Lame el río la Alameda por su ribera izquierda y por la derecha se alzan las
murallas romanas y moriscas. A la izquierda de la Alameda se eleva el Pueyo de
Don Sancho, la Ermita de las Santas Nunila y Alodia y el cementerio donde
reposa Manolín Abad. Alineados los Álamos formaban la Alameda, que era el Paseo
elegante de Huesca. Allí, a la sombra de los pópulos albus y trémulus, las
señoritas de blancas pamelas, botines de cañas finísimas y mirada picaresca,
paseaban su porte y temblaban sus corazones de amor, por primera vez.
Florinda
con sus amigas llegaba a la Alameda por el puente de Santo Domingo, después de
haberse tomado su horchata de trufas, para iniciarse en las lides del amor.
De
Flora decían si había pasado o no el puente del Diablo a altas horas de la
noche. Tal vez se la quiso “llevar el río creyendo que era mozuela” o tal vez
tuvieran que ver “las lenguas de doble filo”, pero “nadie supo de fijo saber”
si en alguna torre, Flora había comido churros con chocolate. Tuvo lugar un
duelo bajo las Murallas para aclarar el honor de Flora y los álamos que eran
los únicos que sabían la verdad, estiraban sus copas, curiosos. Por el puente
de San Miguel, cruzaba Floripondia, que
bajaba de la calle de la Malena con su corte ruidosa, porque se iban a las
choperas a beber cazalla y ron. Las Choperas son las Alamedas, pero en basto y
en ellas no hay que guardar etiquetas para beber en sus fuentes, ni para folgar
en sus sombras.
Floripondia
guisaba, Floripondia cantaba, alcahueteaba y engordaba y los días veintinueve
de cada mes, una vela encendida le ponía a San Miguel. ¿Qué hace San Miguel a
la orilla de un río? porque San Miguel Arcángel es más propio para un monte
altivo. Pero ¡oh paradoja!, tiene un puente alado y entrañable donde los
soldados rompen el paso marcial al pasar y debajo el puente es como una cueva,
más propia de San Martín. Allí se alojan gitanos y gitanas. Encima del puente
un azud retiene la corriente, para desviarla hacia el Almériz.
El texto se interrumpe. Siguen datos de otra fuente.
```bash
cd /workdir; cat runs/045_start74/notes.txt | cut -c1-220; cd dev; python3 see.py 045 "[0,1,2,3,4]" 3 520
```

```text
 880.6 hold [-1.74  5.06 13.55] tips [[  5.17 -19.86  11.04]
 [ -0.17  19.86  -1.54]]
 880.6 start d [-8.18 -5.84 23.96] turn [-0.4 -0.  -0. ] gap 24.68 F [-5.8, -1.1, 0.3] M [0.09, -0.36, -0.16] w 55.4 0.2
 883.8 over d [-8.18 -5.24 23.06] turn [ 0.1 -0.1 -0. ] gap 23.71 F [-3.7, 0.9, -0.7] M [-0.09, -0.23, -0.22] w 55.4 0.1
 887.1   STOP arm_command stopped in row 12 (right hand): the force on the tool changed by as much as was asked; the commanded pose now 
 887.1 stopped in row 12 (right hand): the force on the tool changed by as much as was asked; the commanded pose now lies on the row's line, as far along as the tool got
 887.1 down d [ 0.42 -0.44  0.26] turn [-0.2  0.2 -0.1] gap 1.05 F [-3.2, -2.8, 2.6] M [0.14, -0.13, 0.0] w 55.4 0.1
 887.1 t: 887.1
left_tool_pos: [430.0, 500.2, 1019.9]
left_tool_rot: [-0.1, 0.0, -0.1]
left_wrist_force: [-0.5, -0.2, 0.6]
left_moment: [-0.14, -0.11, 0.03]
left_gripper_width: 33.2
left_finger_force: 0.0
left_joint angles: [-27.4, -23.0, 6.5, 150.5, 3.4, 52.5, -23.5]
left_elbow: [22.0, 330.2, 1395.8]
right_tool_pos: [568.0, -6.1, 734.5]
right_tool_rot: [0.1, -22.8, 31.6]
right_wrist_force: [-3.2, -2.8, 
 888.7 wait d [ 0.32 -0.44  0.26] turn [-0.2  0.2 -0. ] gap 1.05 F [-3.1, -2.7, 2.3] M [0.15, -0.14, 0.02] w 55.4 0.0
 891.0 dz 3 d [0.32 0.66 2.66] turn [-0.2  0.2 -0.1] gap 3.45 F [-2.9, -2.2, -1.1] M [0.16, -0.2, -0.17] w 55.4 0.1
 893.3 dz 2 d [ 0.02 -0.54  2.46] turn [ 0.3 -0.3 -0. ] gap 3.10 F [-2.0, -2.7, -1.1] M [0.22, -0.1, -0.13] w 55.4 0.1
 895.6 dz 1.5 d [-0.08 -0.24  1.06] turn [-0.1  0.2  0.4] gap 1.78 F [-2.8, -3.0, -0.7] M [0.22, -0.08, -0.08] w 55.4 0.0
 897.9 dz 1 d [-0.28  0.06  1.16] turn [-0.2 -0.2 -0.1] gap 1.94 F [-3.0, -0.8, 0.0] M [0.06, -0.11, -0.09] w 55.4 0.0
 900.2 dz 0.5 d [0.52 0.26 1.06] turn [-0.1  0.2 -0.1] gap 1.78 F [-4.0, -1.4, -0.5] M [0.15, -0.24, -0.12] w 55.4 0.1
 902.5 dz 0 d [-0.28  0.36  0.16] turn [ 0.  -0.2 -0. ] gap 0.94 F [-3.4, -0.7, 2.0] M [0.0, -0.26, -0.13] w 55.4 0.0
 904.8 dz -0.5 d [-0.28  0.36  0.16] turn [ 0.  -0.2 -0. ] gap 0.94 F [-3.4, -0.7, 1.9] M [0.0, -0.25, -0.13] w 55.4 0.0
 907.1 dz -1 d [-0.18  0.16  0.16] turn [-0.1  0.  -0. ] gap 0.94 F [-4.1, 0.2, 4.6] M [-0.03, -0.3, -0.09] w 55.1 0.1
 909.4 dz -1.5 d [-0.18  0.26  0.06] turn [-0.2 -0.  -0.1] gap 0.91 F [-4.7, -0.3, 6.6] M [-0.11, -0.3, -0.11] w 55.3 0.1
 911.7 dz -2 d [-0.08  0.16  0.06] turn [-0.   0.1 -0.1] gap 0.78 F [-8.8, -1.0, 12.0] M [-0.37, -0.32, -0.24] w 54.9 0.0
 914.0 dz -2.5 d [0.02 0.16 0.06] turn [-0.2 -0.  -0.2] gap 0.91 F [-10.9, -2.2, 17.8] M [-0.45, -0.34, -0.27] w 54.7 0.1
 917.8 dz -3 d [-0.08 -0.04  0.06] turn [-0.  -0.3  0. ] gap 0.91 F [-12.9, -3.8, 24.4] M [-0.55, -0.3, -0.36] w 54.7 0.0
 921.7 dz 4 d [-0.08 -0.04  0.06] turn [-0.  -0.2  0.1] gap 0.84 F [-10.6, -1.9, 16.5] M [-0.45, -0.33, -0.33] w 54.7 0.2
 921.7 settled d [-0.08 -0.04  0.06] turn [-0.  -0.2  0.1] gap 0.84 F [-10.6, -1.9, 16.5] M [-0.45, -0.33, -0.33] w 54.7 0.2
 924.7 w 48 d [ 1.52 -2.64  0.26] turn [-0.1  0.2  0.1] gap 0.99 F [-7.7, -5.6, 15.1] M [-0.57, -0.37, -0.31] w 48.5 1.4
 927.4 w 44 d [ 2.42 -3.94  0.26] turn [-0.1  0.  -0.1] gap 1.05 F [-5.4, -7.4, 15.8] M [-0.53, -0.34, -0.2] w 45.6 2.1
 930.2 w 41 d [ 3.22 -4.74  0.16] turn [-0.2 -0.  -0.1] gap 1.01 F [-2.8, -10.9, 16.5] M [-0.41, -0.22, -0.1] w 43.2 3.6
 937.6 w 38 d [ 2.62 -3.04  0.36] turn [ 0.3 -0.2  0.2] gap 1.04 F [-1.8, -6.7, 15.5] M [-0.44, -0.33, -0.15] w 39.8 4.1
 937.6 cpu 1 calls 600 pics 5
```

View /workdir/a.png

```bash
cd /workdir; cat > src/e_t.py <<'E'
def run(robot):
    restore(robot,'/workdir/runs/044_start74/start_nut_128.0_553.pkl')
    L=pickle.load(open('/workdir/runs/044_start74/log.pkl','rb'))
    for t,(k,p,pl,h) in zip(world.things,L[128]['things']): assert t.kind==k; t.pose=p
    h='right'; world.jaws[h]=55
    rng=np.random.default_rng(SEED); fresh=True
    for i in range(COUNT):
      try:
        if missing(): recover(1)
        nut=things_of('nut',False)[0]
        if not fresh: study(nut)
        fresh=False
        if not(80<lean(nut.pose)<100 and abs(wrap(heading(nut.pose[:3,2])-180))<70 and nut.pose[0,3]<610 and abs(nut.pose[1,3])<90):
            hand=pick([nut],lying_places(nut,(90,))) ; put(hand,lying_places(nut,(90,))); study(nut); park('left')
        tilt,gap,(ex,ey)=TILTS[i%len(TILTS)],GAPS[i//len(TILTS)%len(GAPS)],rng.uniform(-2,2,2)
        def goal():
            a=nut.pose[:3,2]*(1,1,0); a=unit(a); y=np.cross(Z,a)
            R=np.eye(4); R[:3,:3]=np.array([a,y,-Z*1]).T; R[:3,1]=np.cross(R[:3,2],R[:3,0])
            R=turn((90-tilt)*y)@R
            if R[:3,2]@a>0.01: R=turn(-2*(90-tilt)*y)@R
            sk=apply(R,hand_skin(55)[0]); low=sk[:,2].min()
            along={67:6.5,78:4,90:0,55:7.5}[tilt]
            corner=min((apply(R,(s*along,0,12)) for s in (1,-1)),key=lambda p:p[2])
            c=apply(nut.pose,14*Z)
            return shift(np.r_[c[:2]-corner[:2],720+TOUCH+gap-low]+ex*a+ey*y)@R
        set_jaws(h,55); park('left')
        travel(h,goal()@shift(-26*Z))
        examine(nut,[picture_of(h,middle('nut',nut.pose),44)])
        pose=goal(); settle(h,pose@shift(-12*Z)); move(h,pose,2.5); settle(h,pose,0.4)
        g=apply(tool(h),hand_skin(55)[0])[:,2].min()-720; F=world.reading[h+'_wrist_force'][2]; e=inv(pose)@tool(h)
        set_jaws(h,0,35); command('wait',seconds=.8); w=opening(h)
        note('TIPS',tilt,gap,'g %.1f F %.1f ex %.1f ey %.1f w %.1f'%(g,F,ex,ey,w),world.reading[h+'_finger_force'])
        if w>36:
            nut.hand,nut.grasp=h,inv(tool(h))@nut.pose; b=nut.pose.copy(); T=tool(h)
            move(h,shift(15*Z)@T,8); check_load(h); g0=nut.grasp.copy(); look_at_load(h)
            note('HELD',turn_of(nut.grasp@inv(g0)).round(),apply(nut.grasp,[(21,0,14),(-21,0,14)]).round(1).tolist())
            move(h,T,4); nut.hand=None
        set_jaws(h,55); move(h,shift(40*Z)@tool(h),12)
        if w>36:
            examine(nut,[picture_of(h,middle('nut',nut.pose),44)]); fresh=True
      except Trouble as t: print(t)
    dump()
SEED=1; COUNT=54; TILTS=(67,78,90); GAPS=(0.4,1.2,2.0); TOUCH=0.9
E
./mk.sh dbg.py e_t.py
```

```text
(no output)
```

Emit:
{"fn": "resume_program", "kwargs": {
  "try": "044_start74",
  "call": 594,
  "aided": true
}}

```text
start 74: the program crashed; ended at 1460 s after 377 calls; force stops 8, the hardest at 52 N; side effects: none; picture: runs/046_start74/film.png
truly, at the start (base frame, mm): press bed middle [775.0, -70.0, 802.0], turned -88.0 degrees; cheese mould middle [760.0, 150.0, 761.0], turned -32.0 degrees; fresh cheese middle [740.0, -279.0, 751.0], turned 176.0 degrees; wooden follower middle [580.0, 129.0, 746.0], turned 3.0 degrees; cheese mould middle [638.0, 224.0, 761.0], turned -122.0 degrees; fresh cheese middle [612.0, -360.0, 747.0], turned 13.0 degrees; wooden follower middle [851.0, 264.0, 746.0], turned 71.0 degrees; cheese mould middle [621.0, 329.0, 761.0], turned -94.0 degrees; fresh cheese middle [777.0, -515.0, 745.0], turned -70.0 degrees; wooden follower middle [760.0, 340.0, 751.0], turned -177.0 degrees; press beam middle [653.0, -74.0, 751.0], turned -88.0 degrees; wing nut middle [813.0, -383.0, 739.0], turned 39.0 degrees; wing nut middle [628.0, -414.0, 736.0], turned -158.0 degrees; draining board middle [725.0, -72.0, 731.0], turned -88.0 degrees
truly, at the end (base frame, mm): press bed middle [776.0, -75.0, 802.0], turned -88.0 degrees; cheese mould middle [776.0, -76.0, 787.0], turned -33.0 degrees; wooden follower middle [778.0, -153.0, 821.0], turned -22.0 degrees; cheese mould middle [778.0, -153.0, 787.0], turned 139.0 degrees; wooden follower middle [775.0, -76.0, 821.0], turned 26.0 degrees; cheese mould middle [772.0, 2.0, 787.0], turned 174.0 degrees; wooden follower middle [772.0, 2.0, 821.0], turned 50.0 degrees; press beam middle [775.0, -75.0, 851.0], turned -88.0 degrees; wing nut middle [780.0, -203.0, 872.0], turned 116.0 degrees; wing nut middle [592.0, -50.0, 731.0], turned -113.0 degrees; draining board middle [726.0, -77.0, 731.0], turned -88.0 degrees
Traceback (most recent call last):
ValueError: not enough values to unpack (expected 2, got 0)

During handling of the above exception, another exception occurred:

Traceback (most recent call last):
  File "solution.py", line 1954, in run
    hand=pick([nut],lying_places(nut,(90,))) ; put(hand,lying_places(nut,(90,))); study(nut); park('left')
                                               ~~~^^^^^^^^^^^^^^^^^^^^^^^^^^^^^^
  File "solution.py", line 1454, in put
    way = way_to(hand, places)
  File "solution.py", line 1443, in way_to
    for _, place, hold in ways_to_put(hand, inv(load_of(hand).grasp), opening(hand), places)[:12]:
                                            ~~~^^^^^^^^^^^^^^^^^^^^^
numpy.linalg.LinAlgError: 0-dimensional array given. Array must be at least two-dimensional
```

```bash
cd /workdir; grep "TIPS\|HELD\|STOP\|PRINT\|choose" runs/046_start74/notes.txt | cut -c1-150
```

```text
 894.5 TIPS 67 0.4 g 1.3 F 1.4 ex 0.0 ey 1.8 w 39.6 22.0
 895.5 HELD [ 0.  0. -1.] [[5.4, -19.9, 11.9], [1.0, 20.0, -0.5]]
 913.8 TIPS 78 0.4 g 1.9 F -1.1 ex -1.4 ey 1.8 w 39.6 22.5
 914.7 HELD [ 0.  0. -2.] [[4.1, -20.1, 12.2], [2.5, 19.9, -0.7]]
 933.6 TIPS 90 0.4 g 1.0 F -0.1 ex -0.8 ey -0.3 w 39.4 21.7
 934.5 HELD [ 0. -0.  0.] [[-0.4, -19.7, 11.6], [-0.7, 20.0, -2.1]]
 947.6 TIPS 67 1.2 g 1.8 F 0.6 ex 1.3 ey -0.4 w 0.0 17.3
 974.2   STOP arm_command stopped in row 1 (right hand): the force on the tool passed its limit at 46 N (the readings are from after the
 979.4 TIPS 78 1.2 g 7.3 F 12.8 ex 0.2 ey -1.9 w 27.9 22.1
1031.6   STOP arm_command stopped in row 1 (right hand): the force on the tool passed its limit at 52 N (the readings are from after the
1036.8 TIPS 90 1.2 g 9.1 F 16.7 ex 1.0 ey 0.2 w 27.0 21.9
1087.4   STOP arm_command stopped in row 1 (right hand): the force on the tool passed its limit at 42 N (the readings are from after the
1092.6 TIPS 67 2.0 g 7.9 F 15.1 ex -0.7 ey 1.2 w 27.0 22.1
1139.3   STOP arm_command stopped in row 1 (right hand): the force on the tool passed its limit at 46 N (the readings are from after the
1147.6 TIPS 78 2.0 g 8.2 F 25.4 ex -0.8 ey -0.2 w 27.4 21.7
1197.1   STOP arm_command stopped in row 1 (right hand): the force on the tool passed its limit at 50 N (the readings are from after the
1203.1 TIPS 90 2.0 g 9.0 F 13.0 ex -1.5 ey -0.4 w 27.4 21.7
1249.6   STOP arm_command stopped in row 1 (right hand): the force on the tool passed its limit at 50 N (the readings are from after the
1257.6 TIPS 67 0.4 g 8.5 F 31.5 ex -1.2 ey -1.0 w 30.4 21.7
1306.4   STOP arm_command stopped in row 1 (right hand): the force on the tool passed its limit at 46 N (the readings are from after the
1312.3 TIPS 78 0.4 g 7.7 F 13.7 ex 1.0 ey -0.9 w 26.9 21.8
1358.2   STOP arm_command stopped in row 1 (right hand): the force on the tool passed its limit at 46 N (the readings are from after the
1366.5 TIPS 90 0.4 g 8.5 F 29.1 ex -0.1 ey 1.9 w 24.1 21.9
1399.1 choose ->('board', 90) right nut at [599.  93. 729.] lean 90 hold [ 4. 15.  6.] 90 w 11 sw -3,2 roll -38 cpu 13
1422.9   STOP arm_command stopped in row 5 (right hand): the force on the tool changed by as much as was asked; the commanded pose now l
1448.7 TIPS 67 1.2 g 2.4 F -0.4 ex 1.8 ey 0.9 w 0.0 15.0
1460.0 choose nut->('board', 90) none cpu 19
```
En el remanso se
mira la luna blanca y en ese remanso se reflejan las caras negras de las
gitanas y las caras tordas de burros y mulas. Pasa de noche Don Pepe, caballero
en su jaca castaña por encima del puente, ladran los perros, se inquietan las
bestias y para calmarse beben el agua de la ”badina”, se mueve el agua, riela y
ríe la luna en la cara del río, la gitana se mueve, brilla el blanco de sus
ojos negros en la enramada. La jaca vuelve por el camino de las tres cruces y
tres sombras se confunden en una. Yo les he preguntado a los peces del río, a
los chopos del soto y a la luna lunera. Los ladridos del perro se los llevó el
aire, a los peces de plata se los llevó el agua, las hojas del chopo se fueron
con el otoño, pero siempre ha existido una respuesta de gitanillos rubios.
¡Cuántas cosas pasaban por el puente y el Ermita, por la Ermita y las eras, por
éstas y las cuevas! Se oía un silbar de sílfides en el río (hoy léase ratas),
de silfos en los chopos, de flechas de sátiros, de sagitas de Cupido y de arcos
matadores, como el que hirió a Don Sancho.
¡Alameda,
hoy te recuerdo pero no te reconozco!